Why I Moved Eidetic Off the Cloud and Onto Our Own Servers
Udi Levy, Founder
There's a version of Eidetic that would have been easier to build. I could have stayed on Vercel, spun up a managed database, and focused entirely on the application layer.
I chose not to. Here's why.
The Promise Requires the Infrastructure
Eidetic's core promise is that your data stays yours. Isolated infrastructure. Zero shared tenancy. No training on client data. Full audit trails.
I realized I couldn't fully deliver that promise on top of someone else's platform. When you use a managed service, you're trusting their isolation guarantees, their data handling policies, and their infrastructure decisions. And when a client asks "where does my data live?" — the honest answer becomes "on a platform I don't control."
That wasn't acceptable. So I built our own.
What This Means for Clients
For clients, the difference is concrete:
- True isolation — your agent runs on infrastructure I own and operate. Not a shared cluster with software-level separation. Actual dedicated resources.
- Data residency — I control where data lives geographically. When a client needs data to stay in a specific region, I can guarantee it — not rely on a platform's regional settings.
- Audit transparency — I can open up our infrastructure for security reviews because it's mine. There's no third-party platform policy limiting what I can show you.
- No vendor lock-in — our architecture doesn't depend on proprietary platform features. If I need to move a client's agent to a different region or configuration, I can do it without rebuilding anything.
The Trade-Off
Self-hosting is harder. There's no "one-click deploy." I manage our own servers, our own networking, our own SSL certificates, our own deployment pipeline. When something breaks at 3 AM, it's my problem.
That's the trade-off. And it's one I make intentionally, because the alternative — delegating infrastructure control to a platform that doesn't share our security commitments — would undermine the product I'm building.
Iris runs on this infrastructure too. The marketing site you're reading right now, the portal our clients use, and the agent platform itself — all self-hosted, all managed by the same deployment pipeline. I don't just sell self-hosted AI agents. I run my business on them.

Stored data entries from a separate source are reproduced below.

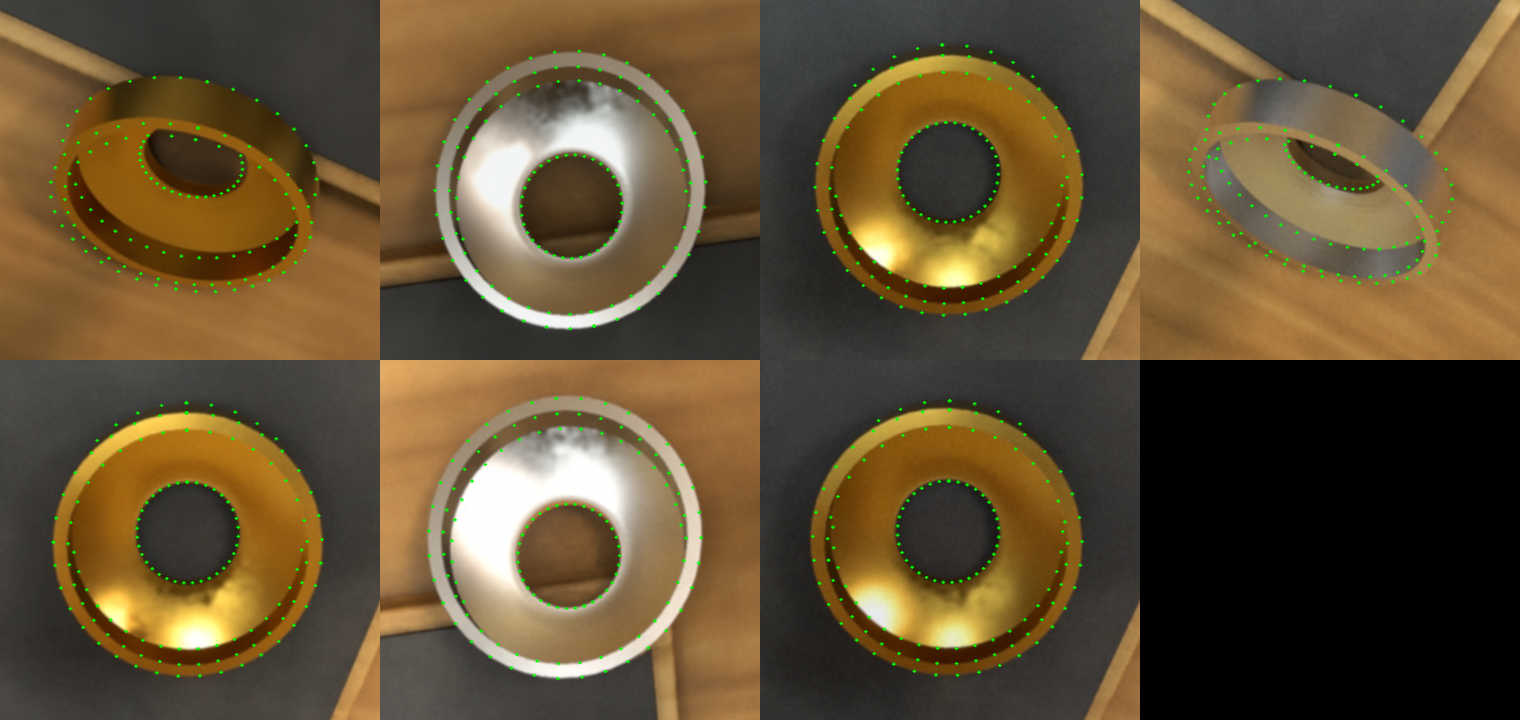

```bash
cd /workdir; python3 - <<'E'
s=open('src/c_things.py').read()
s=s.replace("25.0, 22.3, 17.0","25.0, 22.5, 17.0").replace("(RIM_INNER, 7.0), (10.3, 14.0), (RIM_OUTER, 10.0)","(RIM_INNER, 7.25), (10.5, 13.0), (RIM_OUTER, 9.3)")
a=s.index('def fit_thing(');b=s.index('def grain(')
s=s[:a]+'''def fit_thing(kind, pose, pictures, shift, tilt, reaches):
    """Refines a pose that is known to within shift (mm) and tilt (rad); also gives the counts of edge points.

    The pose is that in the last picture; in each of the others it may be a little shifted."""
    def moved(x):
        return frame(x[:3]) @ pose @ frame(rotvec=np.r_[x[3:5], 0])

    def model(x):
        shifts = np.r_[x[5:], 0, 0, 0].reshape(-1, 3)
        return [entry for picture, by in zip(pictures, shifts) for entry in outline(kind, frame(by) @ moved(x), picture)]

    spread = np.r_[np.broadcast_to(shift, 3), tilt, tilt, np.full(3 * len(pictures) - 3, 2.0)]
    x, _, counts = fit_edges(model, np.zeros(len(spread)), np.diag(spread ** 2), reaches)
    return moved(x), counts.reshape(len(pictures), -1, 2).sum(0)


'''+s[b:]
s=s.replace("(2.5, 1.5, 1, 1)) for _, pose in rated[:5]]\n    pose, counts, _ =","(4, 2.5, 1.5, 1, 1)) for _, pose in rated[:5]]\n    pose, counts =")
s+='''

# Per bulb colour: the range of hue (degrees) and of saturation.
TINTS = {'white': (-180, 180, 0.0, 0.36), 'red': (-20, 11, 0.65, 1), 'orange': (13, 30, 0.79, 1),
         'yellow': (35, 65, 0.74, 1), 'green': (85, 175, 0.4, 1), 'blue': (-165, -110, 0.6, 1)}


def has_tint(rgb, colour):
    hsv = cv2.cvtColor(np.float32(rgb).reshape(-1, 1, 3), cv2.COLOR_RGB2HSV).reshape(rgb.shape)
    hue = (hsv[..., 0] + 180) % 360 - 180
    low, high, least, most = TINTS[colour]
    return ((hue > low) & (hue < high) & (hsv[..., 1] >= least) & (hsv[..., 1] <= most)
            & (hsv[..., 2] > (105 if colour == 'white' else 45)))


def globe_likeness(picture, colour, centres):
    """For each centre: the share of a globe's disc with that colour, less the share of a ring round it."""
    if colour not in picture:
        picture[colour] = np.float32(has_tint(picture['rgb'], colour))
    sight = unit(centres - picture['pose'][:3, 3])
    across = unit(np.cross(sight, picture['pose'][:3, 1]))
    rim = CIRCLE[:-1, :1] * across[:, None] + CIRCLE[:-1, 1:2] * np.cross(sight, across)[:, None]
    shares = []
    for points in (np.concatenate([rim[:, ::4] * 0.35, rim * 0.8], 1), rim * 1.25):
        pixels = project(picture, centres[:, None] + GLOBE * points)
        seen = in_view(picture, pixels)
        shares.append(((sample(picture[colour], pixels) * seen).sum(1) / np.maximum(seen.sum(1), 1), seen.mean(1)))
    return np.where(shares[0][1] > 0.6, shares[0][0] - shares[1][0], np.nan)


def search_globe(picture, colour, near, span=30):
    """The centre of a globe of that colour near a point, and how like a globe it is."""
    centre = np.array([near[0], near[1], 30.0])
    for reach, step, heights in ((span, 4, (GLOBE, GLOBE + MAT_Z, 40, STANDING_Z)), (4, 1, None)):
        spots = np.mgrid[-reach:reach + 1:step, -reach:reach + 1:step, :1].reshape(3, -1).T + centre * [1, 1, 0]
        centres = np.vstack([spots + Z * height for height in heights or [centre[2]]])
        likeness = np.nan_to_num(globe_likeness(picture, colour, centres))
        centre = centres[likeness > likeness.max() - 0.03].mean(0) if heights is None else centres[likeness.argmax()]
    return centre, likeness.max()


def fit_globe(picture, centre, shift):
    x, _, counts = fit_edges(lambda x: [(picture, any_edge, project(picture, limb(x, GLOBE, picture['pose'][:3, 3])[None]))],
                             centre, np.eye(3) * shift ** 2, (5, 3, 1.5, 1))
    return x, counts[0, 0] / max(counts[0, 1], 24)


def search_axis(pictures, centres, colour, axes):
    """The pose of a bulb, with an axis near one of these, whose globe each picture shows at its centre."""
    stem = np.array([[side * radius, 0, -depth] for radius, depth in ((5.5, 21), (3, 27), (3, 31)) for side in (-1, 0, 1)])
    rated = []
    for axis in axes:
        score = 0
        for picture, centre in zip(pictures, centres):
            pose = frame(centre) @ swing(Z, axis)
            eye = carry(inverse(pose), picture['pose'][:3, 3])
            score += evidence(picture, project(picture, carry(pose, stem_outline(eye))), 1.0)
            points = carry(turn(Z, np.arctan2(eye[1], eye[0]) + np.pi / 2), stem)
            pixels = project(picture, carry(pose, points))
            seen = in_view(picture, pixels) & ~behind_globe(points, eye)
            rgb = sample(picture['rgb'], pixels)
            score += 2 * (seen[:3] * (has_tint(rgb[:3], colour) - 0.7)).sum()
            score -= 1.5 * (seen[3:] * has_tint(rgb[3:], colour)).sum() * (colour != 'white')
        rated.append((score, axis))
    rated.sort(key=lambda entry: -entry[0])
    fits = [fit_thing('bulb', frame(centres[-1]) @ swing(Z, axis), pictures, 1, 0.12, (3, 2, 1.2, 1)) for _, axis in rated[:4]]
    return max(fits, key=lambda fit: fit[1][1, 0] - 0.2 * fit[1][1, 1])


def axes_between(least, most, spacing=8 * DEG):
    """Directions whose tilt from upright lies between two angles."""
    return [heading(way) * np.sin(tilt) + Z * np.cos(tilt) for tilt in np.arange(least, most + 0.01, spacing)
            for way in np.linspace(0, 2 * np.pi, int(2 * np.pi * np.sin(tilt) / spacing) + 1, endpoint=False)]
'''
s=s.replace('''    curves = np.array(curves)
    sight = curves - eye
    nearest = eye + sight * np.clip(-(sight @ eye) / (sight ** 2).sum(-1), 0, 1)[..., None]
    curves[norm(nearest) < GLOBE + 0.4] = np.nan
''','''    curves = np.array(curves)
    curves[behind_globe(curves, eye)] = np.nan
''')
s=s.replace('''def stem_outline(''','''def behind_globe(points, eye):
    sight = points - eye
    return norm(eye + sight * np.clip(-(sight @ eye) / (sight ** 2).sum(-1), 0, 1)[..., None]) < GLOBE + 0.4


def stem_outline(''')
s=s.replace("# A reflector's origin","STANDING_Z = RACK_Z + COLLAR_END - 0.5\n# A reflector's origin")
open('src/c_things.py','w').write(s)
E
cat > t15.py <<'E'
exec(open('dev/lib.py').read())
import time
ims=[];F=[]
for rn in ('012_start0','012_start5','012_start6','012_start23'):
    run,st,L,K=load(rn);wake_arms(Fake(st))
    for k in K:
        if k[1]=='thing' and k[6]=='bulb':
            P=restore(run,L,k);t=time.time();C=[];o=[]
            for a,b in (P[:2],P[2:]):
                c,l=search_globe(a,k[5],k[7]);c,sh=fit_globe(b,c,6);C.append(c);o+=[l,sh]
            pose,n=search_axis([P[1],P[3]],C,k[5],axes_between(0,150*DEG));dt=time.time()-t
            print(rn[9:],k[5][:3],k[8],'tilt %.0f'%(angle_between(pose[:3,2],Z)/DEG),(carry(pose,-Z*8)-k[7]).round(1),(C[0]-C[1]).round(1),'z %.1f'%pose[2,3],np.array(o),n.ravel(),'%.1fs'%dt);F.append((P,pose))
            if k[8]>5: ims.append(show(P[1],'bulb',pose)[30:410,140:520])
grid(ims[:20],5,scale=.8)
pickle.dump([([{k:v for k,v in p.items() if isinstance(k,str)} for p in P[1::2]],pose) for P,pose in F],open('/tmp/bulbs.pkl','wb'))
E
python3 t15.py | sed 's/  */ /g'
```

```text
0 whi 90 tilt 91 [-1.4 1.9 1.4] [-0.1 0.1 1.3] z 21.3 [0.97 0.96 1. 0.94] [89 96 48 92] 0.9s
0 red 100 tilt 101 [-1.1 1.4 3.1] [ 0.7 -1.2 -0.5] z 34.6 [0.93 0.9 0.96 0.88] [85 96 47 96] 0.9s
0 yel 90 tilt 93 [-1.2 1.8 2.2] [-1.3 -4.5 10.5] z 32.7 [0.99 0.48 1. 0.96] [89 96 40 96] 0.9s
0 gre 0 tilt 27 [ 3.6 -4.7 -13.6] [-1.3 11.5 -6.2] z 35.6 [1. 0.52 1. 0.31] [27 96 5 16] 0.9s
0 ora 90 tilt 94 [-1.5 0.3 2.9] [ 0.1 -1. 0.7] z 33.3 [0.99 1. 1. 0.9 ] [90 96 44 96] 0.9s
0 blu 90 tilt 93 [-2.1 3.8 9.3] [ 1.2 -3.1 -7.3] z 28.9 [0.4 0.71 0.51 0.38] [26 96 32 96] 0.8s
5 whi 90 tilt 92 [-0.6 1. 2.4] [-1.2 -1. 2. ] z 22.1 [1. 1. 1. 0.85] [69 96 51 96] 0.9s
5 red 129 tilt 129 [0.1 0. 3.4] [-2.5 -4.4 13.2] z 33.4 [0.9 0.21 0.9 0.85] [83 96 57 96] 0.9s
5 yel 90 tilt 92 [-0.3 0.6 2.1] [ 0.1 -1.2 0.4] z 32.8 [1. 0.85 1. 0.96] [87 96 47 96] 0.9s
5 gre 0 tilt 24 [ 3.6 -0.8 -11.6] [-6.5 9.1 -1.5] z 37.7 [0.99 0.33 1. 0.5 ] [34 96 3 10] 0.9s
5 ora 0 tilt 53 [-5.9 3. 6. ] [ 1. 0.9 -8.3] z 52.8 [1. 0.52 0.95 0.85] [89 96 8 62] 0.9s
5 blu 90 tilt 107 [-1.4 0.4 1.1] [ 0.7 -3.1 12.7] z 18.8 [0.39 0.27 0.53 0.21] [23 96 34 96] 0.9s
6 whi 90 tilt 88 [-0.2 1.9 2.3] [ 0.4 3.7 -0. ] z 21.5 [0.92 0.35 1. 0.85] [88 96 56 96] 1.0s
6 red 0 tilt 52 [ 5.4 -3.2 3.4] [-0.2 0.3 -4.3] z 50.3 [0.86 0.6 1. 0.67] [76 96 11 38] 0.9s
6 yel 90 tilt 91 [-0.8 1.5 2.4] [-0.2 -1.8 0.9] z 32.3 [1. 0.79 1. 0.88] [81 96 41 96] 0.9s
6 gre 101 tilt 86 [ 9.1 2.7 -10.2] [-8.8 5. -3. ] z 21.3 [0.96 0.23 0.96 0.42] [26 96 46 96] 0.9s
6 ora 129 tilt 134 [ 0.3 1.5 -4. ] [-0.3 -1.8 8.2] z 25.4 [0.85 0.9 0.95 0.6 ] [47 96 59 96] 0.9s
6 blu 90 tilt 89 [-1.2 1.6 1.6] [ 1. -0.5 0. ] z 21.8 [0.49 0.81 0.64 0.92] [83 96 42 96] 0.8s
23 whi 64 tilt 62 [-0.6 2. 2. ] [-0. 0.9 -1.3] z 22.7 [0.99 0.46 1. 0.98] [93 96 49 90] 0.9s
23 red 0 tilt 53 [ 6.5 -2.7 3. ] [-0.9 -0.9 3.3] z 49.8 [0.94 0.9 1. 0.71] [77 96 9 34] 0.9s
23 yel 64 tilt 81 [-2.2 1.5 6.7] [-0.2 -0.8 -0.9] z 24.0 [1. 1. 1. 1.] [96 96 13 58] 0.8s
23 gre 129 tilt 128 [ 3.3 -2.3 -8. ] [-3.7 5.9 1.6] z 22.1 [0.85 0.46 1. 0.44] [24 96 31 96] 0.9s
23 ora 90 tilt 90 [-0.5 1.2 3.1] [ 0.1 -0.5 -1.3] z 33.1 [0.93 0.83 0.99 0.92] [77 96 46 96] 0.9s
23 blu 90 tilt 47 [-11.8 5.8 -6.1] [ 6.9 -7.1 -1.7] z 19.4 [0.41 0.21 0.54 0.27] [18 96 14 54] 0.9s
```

What This Tells You About How We Think
Every company makes build-versus-buy decisions. Most choose the easier path, and that's often fine. But for a company whose core value proposition is data security and isolation, the infrastructure can't be someone else's afterthought.
I self-host because the promise demands it. When I tell clients their data is isolated, I mean it at every layer — application, compute, storage, and network. That only works when you control the stack.
It's more work. It's the right call.